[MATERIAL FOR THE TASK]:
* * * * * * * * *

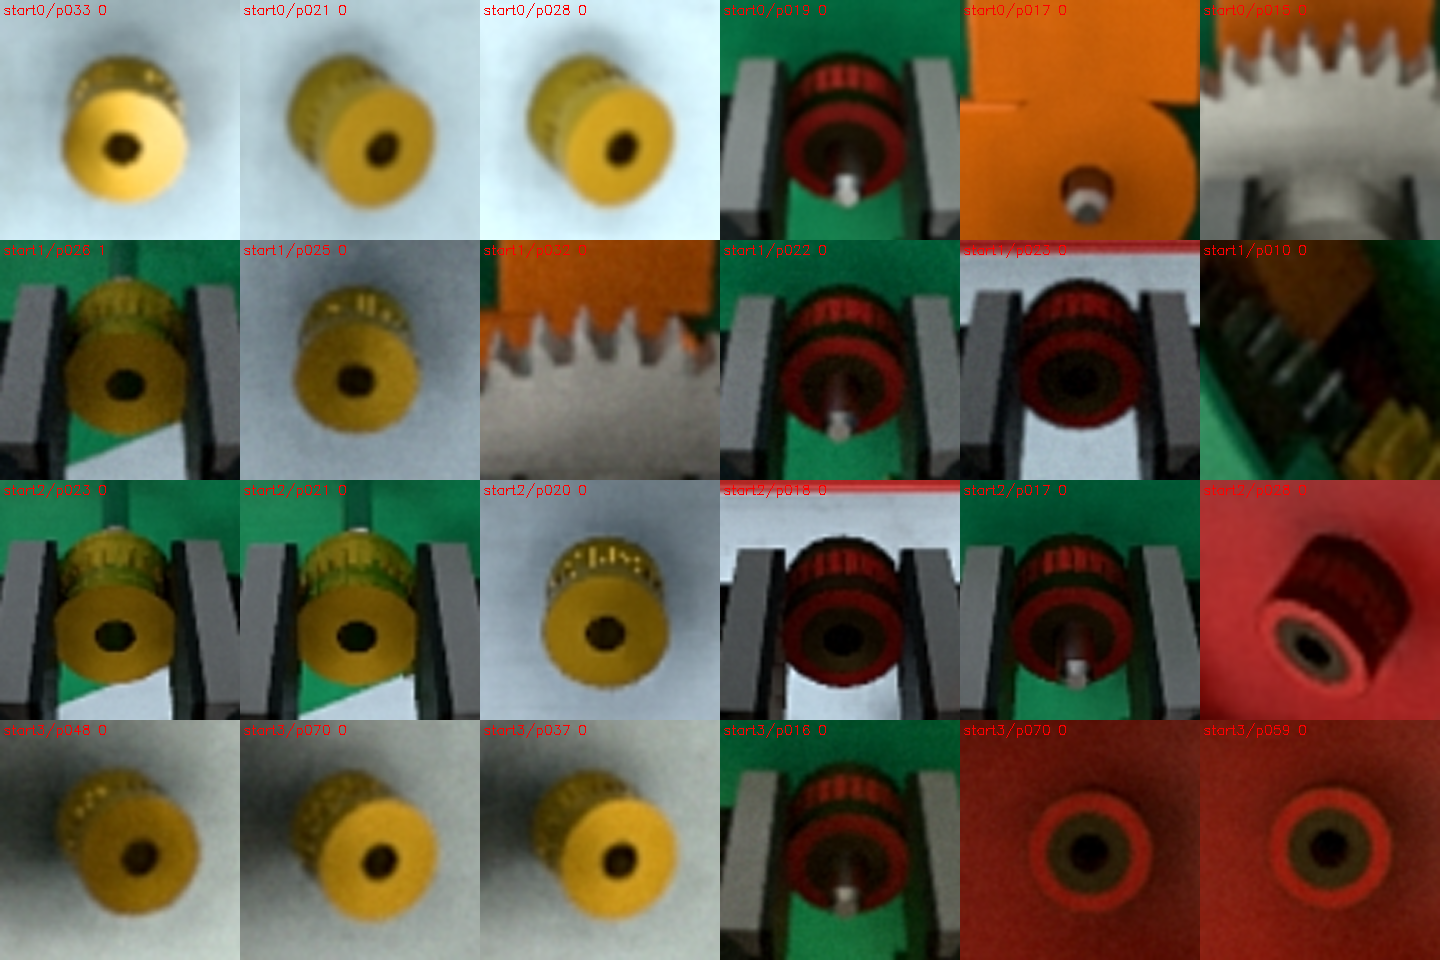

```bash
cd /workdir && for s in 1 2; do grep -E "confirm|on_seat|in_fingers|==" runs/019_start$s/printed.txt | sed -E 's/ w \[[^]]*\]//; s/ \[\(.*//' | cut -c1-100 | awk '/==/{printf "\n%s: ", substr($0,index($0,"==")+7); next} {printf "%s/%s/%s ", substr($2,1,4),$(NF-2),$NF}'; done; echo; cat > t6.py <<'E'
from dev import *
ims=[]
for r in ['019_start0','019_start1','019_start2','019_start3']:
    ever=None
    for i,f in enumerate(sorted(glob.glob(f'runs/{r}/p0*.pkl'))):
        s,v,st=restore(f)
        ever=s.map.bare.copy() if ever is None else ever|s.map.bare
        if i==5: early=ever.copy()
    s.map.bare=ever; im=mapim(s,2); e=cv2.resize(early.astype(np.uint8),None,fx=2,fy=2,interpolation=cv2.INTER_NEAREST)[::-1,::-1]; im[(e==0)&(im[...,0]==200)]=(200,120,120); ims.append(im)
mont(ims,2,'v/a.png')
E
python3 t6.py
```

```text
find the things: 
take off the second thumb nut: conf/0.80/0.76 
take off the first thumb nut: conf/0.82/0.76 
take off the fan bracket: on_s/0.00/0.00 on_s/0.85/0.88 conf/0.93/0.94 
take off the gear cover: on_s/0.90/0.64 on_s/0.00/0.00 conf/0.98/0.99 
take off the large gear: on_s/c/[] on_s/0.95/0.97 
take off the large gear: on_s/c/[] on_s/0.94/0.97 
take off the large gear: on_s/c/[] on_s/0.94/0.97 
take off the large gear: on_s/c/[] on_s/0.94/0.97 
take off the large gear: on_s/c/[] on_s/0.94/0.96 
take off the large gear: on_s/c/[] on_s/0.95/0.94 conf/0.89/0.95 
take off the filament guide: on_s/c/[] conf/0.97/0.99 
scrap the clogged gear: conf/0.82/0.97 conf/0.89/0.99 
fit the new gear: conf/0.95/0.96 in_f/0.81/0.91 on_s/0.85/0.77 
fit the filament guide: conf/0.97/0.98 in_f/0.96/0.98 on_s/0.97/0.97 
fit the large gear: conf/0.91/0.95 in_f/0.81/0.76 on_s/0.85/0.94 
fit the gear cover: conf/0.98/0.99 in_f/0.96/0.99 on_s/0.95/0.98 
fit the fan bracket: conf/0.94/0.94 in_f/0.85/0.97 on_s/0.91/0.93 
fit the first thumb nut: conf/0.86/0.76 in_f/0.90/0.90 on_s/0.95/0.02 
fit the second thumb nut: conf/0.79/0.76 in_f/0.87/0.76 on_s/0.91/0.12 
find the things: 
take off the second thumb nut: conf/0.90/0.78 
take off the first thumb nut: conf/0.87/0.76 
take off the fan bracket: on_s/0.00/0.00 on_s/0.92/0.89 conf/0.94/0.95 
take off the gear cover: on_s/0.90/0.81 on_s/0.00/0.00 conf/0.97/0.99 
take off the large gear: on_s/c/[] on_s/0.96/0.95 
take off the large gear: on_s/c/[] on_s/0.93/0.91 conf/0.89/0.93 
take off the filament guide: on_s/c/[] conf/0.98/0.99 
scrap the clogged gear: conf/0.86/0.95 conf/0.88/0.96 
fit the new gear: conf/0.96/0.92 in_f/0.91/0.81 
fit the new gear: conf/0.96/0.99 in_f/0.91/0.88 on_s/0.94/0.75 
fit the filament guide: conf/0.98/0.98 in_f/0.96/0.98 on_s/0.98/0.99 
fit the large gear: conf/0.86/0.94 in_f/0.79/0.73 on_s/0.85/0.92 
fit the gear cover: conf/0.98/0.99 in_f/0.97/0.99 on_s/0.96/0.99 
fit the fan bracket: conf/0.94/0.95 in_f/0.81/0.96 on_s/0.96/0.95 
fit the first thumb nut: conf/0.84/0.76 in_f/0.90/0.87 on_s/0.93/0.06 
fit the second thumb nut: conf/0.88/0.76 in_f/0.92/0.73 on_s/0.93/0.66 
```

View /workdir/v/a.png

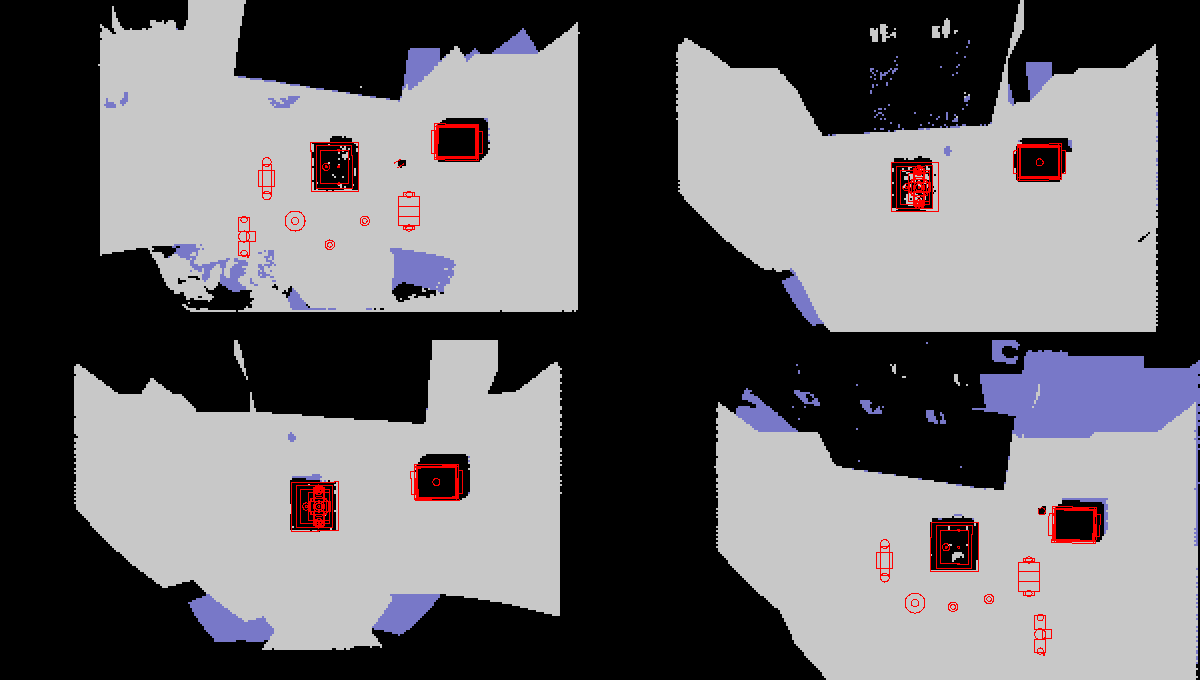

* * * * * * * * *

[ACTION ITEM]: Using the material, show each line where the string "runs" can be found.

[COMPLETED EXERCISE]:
cd /workdir && for s in 1 2; do grep -E "confirm|on_seat|in_fingers|==" runs/019_start$s/printed.txt | sed -E 's/ w \[[^]]*\]//; s/ \[\(.*//' | cut -c1-100 | awk '/==/{printf "\n%s: ", substr($0,index($0,"==")+7); next} {printf "%s/%s/%s ", substr($2,1,4),$(NF-2),$NF}'; done; echo; cat > t6.py <<'E'
    for i,f in enumerate(sorted(glob.glob(f'runs/{r}/p0*.pkl'))):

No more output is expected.